Sudjaritruk Tavitiya, Bunupuradah Torsak, Aurpibul Linda, Kosalaraksa Pope, Kurniati Nia, Sophonphan Jiratchaya, Ananworanich Jintanat, Puthanakit Thanyawee
Department of Pediatrics, Faculty of Medicine, Chiang Mai University, Chiang Mai, Thailand.
Research Institute for Health Sciences, Chiang Mai University, Chiang Mai, Thailand.
Antivir Ther. 2017;22(6):471-479. doi: 10.3851/IMP3103. Epub 2016 Oct 27.
This study aimed to determine the effect of tenofovir disoproxil fumarate (TDF) on bone metabolism and bone mass in HIV-infected adolescents.

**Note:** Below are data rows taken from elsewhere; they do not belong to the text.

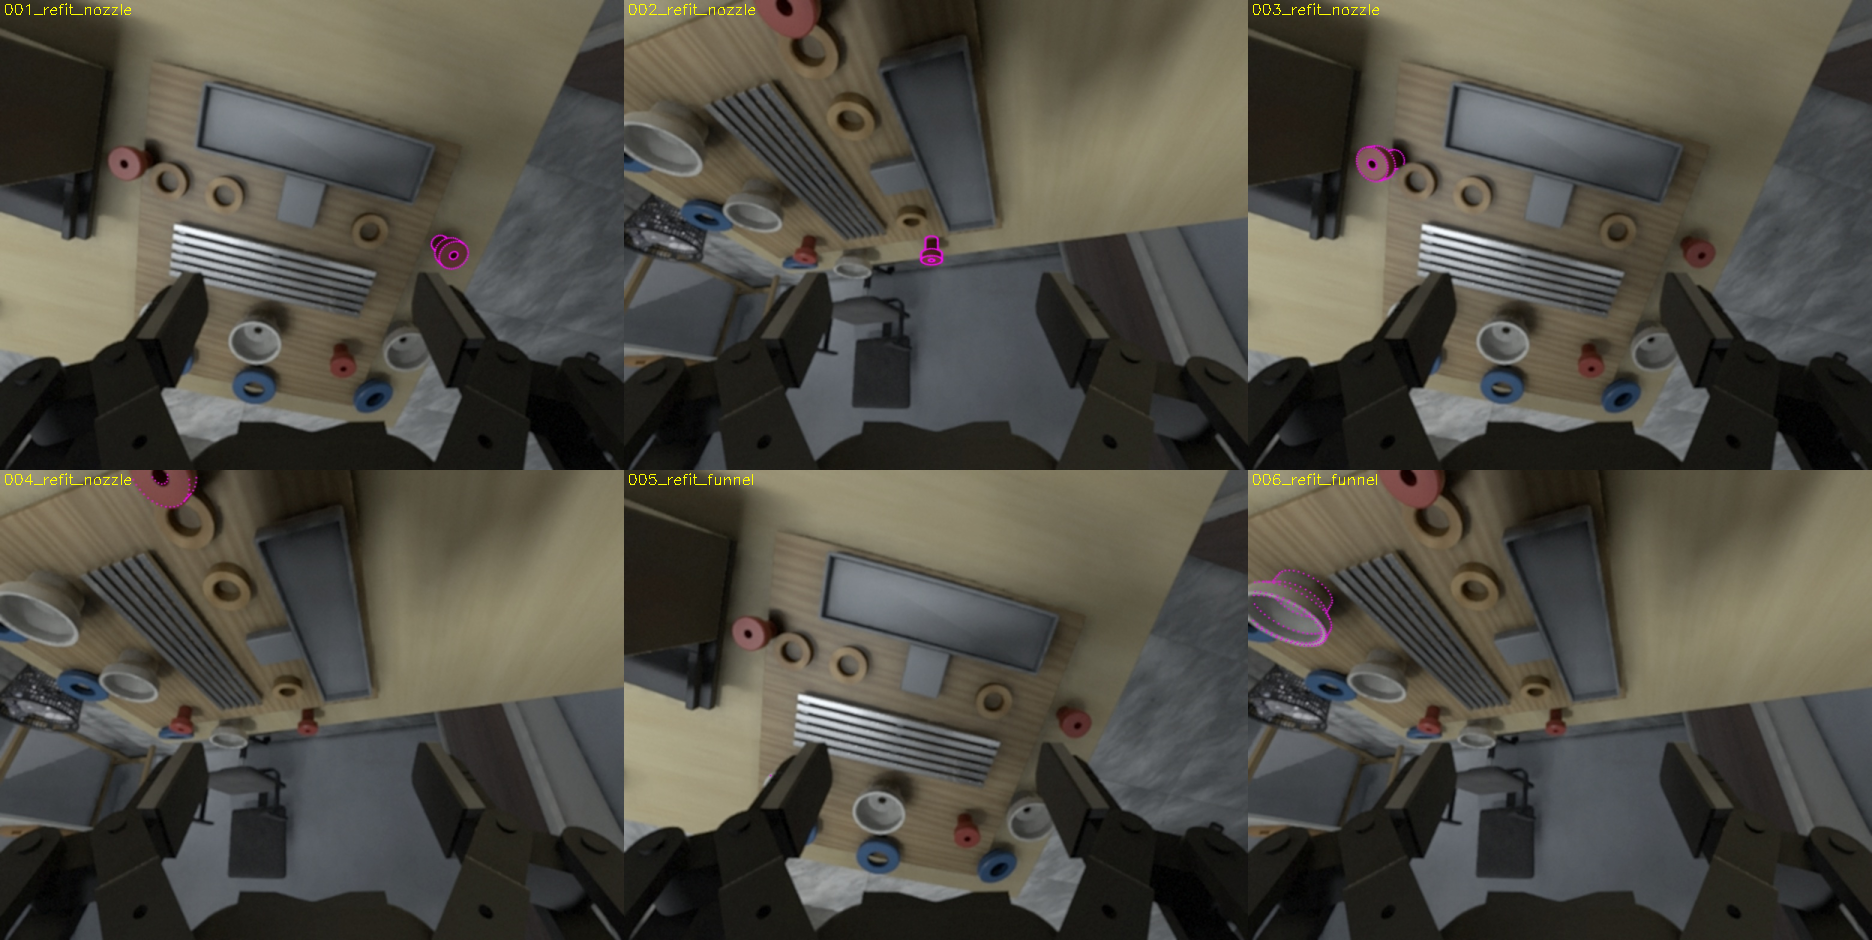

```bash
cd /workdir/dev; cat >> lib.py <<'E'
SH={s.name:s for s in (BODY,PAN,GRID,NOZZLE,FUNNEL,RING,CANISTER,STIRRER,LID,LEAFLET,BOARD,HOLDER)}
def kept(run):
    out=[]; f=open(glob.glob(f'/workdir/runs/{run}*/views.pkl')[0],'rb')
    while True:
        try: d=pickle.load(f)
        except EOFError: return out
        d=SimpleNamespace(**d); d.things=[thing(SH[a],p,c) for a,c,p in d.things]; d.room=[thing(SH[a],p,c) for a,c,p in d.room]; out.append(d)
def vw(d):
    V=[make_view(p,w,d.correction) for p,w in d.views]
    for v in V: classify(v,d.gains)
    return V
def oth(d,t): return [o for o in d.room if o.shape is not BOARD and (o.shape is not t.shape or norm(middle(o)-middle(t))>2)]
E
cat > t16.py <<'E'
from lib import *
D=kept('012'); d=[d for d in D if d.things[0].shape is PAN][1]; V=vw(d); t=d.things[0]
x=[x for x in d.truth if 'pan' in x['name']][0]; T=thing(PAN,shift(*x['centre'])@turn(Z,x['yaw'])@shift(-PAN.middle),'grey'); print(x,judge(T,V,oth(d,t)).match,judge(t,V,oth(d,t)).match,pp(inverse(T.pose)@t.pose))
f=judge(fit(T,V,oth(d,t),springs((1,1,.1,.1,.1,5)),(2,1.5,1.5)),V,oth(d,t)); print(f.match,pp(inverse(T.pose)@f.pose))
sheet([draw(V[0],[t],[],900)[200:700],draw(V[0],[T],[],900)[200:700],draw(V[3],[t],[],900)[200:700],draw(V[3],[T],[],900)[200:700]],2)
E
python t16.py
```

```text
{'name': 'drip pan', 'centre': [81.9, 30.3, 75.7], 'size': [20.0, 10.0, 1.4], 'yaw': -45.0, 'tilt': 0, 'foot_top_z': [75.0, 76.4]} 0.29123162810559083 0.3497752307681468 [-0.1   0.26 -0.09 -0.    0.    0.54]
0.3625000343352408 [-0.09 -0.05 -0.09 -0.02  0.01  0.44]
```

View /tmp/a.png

This was a sub-study of a cross-sectional multicentre bone health trial that enrolled perinatally HIV-infected Thai and Indonesian adolescents (10-18 years) with viral suppression on antiretroviral therapy. Participants were classified into two groups as TDF users and non-users. Bone metabolism-related markers (25-hydroxyvitamin D [25-OHD], intact parathyroid hormone [iPTH], bone turnover biomarkers), and lumbar spine dual-energy X-ray absorptiometry were assessed. Bone mineral density (BMD)/bone mineral apparent density (BMAD) Z-scores were calculated.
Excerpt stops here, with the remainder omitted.